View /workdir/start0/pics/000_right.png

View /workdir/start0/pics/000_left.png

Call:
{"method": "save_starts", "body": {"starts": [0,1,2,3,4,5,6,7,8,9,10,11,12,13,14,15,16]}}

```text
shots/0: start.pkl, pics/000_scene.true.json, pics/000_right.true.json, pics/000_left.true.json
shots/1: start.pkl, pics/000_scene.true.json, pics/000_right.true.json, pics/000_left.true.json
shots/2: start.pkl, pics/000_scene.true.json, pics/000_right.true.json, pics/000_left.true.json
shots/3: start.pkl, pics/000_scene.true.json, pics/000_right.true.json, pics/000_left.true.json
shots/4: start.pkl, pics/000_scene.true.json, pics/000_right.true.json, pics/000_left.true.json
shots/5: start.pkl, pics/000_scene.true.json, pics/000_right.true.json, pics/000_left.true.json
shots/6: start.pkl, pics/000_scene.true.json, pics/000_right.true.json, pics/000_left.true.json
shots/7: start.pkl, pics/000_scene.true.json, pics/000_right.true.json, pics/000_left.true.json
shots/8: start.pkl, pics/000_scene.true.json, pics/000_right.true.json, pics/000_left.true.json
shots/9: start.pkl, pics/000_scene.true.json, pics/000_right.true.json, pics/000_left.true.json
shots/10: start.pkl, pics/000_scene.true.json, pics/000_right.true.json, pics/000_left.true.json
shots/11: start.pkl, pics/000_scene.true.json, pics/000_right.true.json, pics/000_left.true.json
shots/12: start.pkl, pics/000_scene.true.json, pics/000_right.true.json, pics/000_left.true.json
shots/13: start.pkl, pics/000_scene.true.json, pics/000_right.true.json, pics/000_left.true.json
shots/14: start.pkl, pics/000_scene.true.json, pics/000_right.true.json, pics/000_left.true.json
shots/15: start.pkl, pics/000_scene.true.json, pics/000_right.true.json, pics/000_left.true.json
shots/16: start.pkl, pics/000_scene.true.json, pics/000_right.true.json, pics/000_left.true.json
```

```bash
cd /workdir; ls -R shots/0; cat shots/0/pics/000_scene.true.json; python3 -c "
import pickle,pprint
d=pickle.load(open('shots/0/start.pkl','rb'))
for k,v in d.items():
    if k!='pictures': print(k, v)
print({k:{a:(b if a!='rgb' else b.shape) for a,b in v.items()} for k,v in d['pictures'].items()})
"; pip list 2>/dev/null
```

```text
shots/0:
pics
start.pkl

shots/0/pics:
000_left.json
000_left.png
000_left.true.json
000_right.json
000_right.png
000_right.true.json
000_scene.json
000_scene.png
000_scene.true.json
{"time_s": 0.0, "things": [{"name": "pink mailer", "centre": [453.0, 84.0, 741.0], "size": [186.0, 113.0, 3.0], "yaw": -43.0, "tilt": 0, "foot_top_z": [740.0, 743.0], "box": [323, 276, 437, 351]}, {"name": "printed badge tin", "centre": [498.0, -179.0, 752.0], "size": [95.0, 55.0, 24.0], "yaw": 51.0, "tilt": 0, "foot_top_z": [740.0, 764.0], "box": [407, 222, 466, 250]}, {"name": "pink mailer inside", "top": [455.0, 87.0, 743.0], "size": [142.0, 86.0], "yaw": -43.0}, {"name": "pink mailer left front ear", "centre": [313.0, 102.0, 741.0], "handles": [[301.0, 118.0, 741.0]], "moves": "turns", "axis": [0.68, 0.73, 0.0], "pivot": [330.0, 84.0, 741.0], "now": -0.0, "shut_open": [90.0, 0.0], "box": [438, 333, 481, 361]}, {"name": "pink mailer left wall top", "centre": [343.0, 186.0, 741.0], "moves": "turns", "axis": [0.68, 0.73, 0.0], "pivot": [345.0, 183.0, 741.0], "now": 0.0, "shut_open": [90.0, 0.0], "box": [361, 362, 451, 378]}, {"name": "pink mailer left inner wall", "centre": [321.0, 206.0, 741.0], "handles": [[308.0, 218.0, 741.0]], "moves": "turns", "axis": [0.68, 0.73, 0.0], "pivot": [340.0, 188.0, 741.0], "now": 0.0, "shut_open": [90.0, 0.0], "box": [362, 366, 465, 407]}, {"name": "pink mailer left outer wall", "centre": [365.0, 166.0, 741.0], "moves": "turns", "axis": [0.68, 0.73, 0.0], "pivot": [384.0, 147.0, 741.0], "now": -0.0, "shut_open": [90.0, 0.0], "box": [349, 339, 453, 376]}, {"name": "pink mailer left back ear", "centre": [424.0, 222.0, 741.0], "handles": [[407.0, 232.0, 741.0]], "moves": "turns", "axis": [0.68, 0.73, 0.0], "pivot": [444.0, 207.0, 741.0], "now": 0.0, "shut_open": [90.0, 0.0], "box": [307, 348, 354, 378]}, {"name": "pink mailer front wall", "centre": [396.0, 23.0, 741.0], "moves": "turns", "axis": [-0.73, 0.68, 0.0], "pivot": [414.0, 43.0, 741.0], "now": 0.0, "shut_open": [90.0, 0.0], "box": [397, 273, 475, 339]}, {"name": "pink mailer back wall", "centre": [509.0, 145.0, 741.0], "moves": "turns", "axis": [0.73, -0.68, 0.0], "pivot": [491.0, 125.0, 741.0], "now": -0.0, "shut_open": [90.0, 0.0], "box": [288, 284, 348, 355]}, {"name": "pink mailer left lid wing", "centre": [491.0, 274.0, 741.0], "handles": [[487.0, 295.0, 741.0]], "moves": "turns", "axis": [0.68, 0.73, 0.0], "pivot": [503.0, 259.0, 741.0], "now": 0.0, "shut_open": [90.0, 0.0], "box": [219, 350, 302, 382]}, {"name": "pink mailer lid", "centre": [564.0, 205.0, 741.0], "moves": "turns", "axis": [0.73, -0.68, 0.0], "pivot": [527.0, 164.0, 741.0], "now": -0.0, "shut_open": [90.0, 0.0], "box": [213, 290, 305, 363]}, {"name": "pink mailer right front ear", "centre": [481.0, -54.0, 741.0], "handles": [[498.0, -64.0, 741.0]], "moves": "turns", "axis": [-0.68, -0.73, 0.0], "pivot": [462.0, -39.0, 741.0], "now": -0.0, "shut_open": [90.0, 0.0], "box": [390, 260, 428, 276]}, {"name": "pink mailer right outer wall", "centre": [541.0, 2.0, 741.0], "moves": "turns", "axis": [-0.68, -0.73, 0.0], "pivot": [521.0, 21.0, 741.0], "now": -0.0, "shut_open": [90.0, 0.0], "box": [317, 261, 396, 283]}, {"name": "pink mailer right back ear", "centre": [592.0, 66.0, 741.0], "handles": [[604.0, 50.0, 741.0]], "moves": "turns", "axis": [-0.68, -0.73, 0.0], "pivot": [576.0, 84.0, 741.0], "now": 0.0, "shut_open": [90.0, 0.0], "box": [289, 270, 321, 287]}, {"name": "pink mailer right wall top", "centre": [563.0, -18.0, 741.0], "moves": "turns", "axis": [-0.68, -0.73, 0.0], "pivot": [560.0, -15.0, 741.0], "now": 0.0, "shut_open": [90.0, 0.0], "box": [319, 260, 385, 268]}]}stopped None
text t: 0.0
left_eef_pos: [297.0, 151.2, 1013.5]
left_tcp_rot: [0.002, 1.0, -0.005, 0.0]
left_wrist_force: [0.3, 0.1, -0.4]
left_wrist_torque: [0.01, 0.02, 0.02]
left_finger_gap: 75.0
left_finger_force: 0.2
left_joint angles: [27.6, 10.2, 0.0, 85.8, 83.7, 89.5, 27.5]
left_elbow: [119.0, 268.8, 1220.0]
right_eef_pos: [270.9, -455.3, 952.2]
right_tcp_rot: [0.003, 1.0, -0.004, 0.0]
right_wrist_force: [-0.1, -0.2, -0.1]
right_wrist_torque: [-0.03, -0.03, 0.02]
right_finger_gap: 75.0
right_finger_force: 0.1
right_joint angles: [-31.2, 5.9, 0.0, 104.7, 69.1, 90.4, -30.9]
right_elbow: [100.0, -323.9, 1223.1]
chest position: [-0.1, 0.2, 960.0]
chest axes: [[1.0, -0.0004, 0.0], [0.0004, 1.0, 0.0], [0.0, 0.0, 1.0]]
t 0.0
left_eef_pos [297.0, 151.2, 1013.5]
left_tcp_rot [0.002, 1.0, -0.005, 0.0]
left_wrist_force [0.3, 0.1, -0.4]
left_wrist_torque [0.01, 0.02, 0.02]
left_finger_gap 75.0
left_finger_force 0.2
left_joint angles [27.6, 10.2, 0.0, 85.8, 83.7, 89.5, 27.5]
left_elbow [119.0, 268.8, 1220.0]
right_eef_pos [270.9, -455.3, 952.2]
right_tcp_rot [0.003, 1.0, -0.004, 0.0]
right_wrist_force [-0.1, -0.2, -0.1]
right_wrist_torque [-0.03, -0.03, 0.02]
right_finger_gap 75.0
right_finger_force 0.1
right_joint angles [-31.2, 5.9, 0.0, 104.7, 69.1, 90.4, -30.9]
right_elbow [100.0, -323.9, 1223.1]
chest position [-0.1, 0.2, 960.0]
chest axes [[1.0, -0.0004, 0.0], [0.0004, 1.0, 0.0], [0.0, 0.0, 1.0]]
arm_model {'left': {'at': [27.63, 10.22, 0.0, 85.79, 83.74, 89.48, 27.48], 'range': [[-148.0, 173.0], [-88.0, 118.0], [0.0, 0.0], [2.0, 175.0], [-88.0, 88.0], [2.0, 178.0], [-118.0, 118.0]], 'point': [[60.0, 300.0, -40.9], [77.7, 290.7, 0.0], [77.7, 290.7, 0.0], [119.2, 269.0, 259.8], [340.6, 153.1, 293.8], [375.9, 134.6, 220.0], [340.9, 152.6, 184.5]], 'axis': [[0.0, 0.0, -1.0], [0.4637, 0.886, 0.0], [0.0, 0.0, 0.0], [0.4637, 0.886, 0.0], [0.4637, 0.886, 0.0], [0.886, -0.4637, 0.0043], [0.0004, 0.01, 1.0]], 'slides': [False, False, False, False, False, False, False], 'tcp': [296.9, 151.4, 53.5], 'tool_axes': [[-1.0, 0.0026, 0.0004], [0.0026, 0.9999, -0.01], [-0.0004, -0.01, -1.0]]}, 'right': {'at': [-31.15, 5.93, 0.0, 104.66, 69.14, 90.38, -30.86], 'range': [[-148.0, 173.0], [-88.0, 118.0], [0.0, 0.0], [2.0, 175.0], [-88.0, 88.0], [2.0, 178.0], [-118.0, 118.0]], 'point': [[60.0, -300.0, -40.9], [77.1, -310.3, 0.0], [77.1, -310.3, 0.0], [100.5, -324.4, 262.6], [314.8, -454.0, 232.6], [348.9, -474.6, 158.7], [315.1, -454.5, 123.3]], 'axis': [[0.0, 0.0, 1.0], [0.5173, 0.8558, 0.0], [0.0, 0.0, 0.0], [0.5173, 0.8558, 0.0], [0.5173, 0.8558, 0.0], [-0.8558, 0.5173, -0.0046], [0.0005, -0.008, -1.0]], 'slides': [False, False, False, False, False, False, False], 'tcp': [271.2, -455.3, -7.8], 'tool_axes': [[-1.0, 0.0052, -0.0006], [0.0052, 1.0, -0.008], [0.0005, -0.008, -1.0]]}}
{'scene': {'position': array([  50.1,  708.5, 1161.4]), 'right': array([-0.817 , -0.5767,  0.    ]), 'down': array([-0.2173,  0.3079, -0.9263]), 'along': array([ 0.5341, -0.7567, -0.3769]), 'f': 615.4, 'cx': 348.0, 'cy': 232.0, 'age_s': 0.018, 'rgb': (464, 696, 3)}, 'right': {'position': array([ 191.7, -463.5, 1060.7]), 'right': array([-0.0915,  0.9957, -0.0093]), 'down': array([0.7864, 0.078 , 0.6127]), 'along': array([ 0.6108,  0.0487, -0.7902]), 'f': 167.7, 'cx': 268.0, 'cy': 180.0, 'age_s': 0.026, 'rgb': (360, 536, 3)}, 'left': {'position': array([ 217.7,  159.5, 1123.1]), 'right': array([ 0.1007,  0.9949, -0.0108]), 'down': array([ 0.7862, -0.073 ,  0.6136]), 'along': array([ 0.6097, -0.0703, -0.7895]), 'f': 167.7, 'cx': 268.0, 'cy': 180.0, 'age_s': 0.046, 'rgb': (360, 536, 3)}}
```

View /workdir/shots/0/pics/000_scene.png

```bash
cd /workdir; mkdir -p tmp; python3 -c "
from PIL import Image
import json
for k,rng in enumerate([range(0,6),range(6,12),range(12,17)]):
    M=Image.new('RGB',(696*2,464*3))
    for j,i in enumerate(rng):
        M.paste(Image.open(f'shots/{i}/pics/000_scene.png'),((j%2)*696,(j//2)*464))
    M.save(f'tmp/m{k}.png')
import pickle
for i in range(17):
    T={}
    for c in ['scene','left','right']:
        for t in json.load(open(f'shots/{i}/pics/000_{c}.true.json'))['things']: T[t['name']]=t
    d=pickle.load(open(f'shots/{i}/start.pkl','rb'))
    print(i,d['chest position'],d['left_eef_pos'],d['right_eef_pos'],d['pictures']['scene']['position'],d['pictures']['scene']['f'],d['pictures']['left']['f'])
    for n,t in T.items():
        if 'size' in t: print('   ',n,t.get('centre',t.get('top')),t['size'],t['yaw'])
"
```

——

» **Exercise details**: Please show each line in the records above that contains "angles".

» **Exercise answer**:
left_joint angles: [27.6, 10.2, 0.0, 85.8, 83.7, 89.5, 27.5]
right_joint angles: [-31.2, 5.9, 0.0, 104.7, 69.1, 90.4, -30.9]
left_joint angles [27.6, 10.2, 0.0, 85.8, 83.7, 89.5, 27.5]
right_joint angles [-31.2, 5.9, 0.0, 104.7, 69.1, 90.4, -30.9]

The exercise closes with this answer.